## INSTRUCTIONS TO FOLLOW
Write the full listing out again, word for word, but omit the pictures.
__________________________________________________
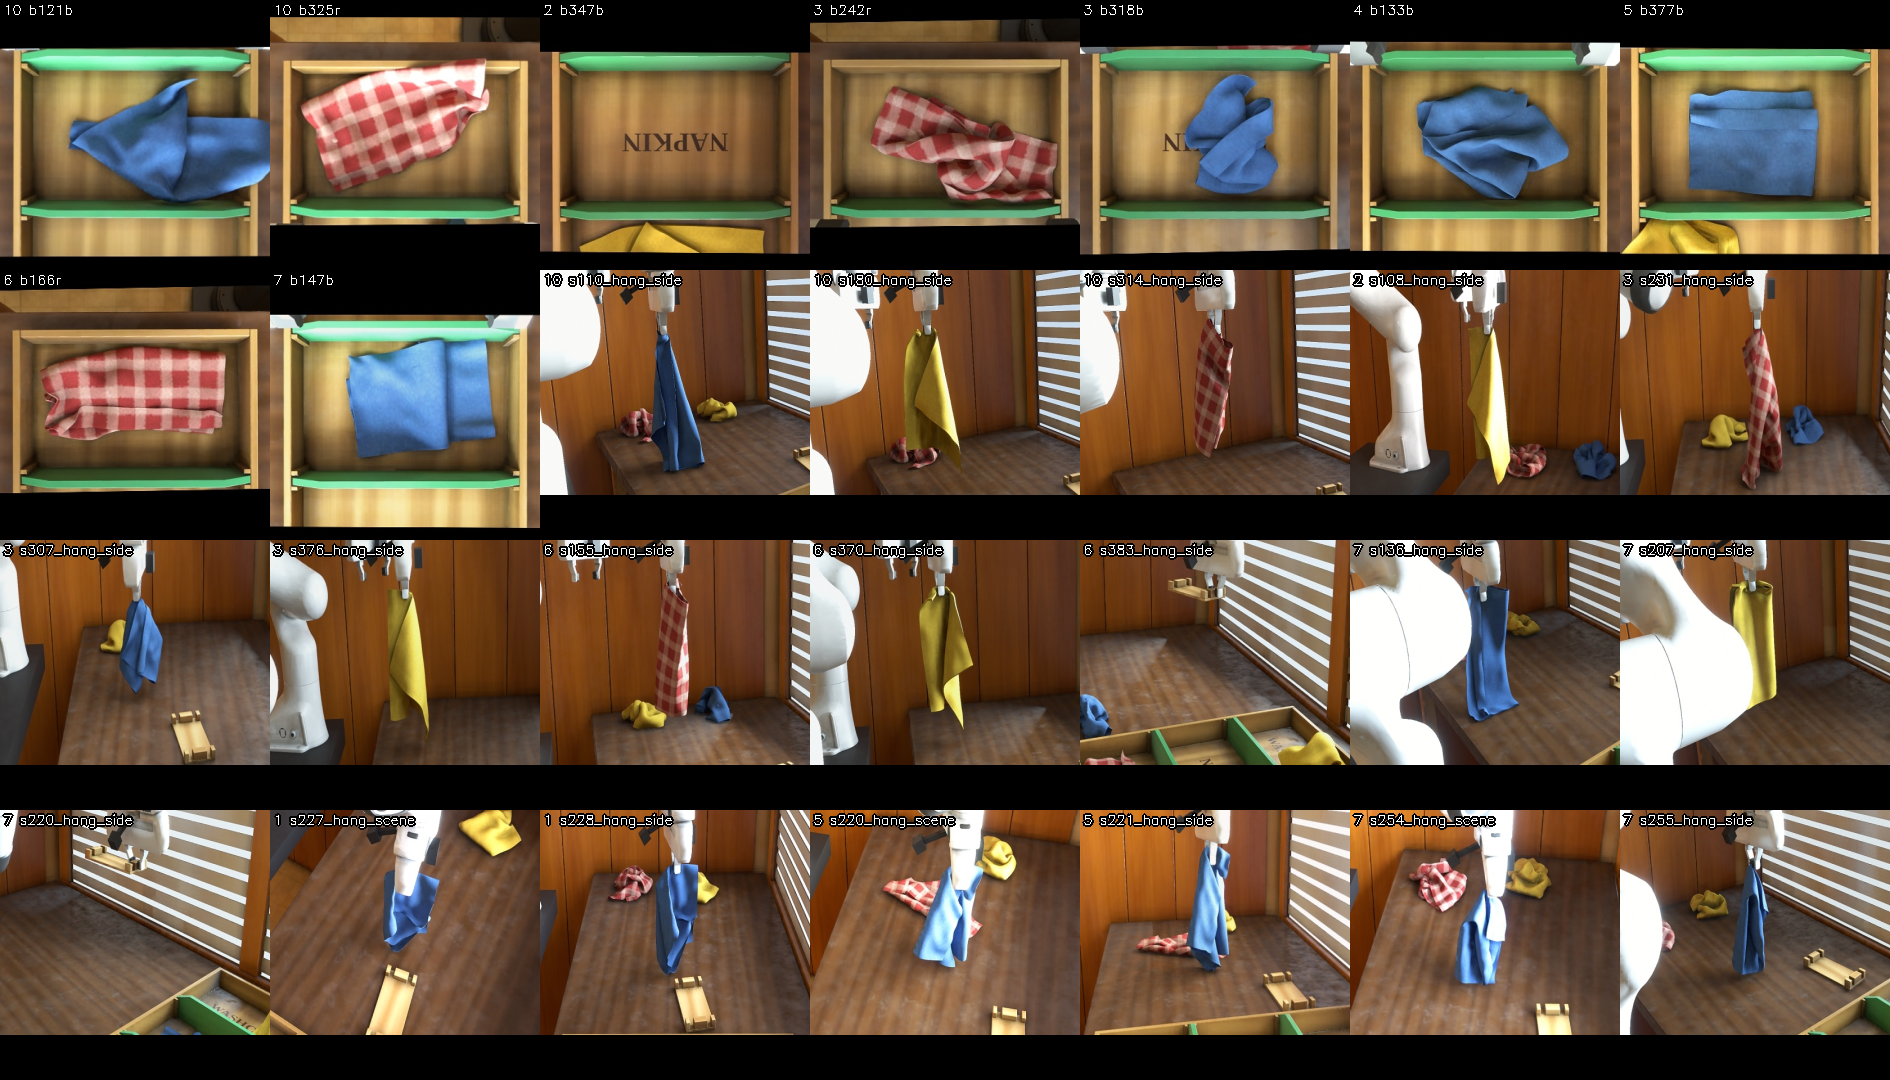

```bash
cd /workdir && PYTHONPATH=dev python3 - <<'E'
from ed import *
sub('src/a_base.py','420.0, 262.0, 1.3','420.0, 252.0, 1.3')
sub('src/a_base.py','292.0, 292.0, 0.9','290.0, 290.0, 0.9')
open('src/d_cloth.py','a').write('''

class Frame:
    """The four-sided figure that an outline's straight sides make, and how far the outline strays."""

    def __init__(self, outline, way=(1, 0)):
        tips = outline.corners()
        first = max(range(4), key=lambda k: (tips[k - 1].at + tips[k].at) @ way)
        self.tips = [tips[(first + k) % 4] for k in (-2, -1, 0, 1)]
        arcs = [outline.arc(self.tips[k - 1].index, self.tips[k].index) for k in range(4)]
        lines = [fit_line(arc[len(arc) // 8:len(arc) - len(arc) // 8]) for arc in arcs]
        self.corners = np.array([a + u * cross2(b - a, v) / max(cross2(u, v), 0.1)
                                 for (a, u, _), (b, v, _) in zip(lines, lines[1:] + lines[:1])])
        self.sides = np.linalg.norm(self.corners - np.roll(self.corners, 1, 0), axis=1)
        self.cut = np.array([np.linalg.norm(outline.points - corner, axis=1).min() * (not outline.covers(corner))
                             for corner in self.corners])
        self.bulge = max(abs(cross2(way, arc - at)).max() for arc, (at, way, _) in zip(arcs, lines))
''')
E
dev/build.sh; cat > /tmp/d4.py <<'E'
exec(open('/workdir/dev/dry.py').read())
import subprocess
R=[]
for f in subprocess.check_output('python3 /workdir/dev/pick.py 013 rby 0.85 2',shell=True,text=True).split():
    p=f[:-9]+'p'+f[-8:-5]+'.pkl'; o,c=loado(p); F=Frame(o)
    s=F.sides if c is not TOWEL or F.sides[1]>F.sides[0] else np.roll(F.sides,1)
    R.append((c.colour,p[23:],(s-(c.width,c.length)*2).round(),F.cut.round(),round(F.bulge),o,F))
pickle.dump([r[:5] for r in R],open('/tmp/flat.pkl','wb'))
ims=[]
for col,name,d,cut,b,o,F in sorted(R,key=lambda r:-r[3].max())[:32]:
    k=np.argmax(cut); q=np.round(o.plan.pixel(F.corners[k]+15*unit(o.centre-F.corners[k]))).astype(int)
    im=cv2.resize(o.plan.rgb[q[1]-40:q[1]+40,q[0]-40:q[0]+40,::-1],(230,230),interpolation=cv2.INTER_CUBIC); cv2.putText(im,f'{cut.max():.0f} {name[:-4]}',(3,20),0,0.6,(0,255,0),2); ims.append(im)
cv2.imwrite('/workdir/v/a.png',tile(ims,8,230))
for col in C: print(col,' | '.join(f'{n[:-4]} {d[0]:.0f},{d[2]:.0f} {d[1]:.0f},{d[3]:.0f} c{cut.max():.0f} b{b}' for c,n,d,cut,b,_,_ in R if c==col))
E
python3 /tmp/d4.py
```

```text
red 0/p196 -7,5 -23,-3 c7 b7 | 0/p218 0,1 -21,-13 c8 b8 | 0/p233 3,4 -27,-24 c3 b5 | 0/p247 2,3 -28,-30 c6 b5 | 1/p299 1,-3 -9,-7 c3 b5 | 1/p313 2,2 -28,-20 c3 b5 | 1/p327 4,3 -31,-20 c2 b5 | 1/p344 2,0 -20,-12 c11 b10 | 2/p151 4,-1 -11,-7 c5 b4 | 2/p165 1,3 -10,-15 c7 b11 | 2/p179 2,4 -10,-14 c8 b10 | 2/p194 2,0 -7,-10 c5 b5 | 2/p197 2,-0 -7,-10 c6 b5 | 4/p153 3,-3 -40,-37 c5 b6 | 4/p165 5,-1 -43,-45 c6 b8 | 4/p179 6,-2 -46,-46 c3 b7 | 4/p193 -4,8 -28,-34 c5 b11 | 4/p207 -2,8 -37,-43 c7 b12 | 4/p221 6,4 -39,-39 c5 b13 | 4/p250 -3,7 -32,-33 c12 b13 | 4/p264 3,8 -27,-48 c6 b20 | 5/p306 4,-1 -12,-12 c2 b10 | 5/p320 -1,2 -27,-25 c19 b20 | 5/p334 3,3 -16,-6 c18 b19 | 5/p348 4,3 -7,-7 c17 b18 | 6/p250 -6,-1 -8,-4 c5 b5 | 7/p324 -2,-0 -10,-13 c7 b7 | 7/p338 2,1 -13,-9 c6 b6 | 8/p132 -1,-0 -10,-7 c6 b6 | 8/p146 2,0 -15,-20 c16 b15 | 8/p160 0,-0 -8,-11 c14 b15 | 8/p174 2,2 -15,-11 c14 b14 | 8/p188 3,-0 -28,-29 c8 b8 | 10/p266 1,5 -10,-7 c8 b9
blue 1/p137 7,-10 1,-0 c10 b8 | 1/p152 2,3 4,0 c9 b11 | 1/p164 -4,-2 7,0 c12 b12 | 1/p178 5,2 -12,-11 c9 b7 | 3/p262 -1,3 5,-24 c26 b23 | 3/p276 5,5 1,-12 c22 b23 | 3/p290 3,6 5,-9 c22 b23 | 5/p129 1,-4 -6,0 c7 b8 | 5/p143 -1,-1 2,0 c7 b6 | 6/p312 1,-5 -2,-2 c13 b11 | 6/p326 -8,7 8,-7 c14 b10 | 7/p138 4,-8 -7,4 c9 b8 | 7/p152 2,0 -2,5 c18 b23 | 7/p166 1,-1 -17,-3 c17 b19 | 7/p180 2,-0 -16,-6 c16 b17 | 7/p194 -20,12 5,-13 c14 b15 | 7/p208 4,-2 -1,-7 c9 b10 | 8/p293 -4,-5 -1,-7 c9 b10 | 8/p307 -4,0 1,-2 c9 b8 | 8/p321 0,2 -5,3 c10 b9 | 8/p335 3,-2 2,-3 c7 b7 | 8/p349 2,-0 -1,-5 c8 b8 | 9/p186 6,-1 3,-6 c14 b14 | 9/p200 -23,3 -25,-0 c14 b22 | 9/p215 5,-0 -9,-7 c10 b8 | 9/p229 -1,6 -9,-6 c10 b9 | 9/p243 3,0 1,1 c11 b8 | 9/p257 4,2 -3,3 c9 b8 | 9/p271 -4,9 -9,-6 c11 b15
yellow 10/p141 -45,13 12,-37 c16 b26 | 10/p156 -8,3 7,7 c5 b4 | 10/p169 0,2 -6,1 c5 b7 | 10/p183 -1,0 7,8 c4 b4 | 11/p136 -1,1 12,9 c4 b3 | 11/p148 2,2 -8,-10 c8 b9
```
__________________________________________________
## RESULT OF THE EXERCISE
```bash
cd /workdir && PYTHONPATH=dev python3 - <<'E'
from ed import *
sub('src/a_base.py','420.0, 262.0, 1.3','420.0, 252.0, 1.3')
sub('src/a_base.py','292.0, 292.0, 0.9','290.0, 290.0, 0.9')
open('src/d_cloth.py','a').write('''

class Frame:
    """The four-sided figure that an outline's straight sides make, and how far the outline strays."""

    def __init__(self, outline, way=(1, 0)):
        tips = outline.corners()
        first = max(range(4), key=lambda k: (tips[k - 1].at + tips[k].at) @ way)
        self.tips = [tips[(first + k) % 4] for k in (-2, -1, 0, 1)]
        arcs = [outline.arc(self.tips[k - 1].index, self.tips[k].index) for k in range(4)]
        lines = [fit_line(arc[len(arc) // 8:len(arc) - len(arc) // 8]) for arc in arcs]
        self.corners = np.array([a + u * cross2(b - a, v) / max(cross2(u, v), 0.1)
                                 for (a, u, _), (b, v, _) in zip(lines, lines[1:] + lines[:1])])
        self.sides = np.linalg.norm(self.corners - np.roll(self.corners, 1, 0), axis=1)
        self.cut = np.array([np.linalg.norm(outline.points - corner, axis=1).min() * (not outline.covers(corner))
                             for corner in self.corners])
        self.bulge = max(abs(cross2(way, arc - at)).max() for arc, (at, way, _) in zip(arcs, lines))
''')
E
dev/build.sh; cat > /tmp/d4.py <<'E'
exec(open('/workdir/dev/dry.py').read())
import subprocess
R=[]
for f in subprocess.check_output('python3 /workdir/dev/pick.py 013 rby 0.85 2',shell=True,text=True).split():
    p=f[:-9]+'p'+f[-8:-5]+'.pkl'; o,c=loado(p); F=Frame(o)
    s=F.sides if c is not TOWEL or F.sides[1]>F.sides[0] else np.roll(F.sides,1)
    R.append((c.colour,p[23:],(s-(c.width,c.length)*2).round(),F.cut.round(),round(F.bulge),o,F))
pickle.dump([r[:5] for r in R],open('/tmp/flat.pkl','wb'))
ims=[]
for col,name,d,cut,b,o,F in sorted(R,key=lambda r:-r[3].max())[:32]:
    k=np.argmax(cut); q=np.round(o.plan.pixel(F.corners[k]+15*unit(o.centre-F.corners[k]))).astype(int)
    im=cv2.resize(o.plan.rgb[q[1]-40:q[1]+40,q[0]-40:q[0]+40,::-1],(230,230),interpolation=cv2.INTER_CUBIC); cv2.putText(im,f'{cut.max():.0f} {name[:-4]}',(3,20),0,0.6,(0,255,0),2); ims.append(im)
cv2.imwrite('/workdir/v/a.png',tile(ims,8,230))
for col in C: print(col,' | '.join(f'{n[:-4]} {d[0]:.0f},{d[2]:.0f} {d[1]:.0f},{d[3]:.0f} c{cut.max():.0f} b{b}' for c,n,d,cut,b,_,_ in R if c==col))
E
python3 /tmp/d4.py
```

```text
red 0/p196 -7,5 -23,-3 c7 b7 | 0/p218 0,1 -21,-13 c8 b8 | 0/p233 3,4 -27,-24 c3 b5 | 0/p247 2,3 -28,-30 c6 b5 | 1/p299 1,-3 -9,-7 c3 b5 | 1/p313 2,2 -28,-20 c3 b5 | 1/p327 4,3 -31,-20 c2 b5 | 1/p344 2,0 -20,-12 c11 b10 | 2/p151 4,-1 -11,-7 c5 b4 | 2/p165 1,3 -10,-15 c7 b11 | 2/p179 2,4 -10,-14 c8 b10 | 2/p194 2,0 -7,-10 c5 b5 | 2/p197 2,-0 -7,-10 c6 b5 | 4/p153 3,-3 -40,-37 c5 b6 | 4/p165 5,-1 -43,-45 c6 b8 | 4/p179 6,-2 -46,-46 c3 b7 | 4/p193 -4,8 -28,-34 c5 b11 | 4/p207 -2,8 -37,-43 c7 b12 | 4/p221 6,4 -39,-39 c5 b13 | 4/p250 -3,7 -32,-33 c12 b13 | 4/p264 3,8 -27,-48 c6 b20 | 5/p306 4,-1 -12,-12 c2 b10 | 5/p320 -1,2 -27,-25 c19 b20 | 5/p334 3,3 -16,-6 c18 b19 | 5/p348 4,3 -7,-7 c17 b18 | 6/p250 -6,-1 -8,-4 c5 b5 | 7/p324 -2,-0 -10,-13 c7 b7 | 7/p338 2,1 -13,-9 c6 b6 | 8/p132 -1,-0 -10,-7 c6 b6 | 8/p146 2,0 -15,-20 c16 b15 | 8/p160 0,-0 -8,-11 c14 b15 | 8/p174 2,2 -15,-11 c14 b14 | 8/p188 3,-0 -28,-29 c8 b8 | 10/p266 1,5 -10,-7 c8 b9
blue 1/p137 7,-10 1,-0 c10 b8 | 1/p152 2,3 4,0 c9 b11 | 1/p164 -4,-2 7,0 c12 b12 | 1/p178 5,2 -12,-11 c9 b7 | 3/p262 -1,3 5,-24 c26 b23 | 3/p276 5,5 1,-12 c22 b23 | 3/p290 3,6 5,-9 c22 b23 | 5/p129 1,-4 -6,0 c7 b8 | 5/p143 -1,-1 2,0 c7 b6 | 6/p312 1,-5 -2,-2 c13 b11 | 6/p326 -8,7 8,-7 c14 b10 | 7/p138 4,-8 -7,4 c9 b8 | 7/p152 2,0 -2,5 c18 b23 | 7/p166 1,-1 -17,-3 c17 b19 | 7/p180 2,-0 -16,-6 c16 b17 | 7/p194 -20,12 5,-13 c14 b15 | 7/p208 4,-2 -1,-7 c9 b10 | 8/p293 -4,-5 -1,-7 c9 b10 | 8/p307 -4,0 1,-2 c9 b8 | 8/p321 0,2 -5,3 c10 b9 | 8/p335 3,-2 2,-3 c7 b7 | 8/p349 2,-0 -1,-5 c8 b8 | 9/p186 6,-1 3,-6 c14 b14 | 9/p200 -23,3 -25,-0 c14 b22 | 9/p215 5,-0 -9,-7 c10 b8 | 9/p229 -1,6 -9,-6 c10 b9 | 9/p243 3,0 1,1 c11 b8 | 9/p257 4,2 -3,3 c9 b8 | 9/p271 -4,9 -9,-6 c11 b15
yellow 10/p141 -45,13 12,-37 c16 b26 | 10/p156 -8,3 7,7 c5 b4 | 10/p169 0,2 -6,1 c5 b7 | 10/p183 -1,0 7,8 c4 b4 | 11/p136 -1,1 12,9 c4 b3 | 11/p148 2,2 -8,-10 c8 b9
```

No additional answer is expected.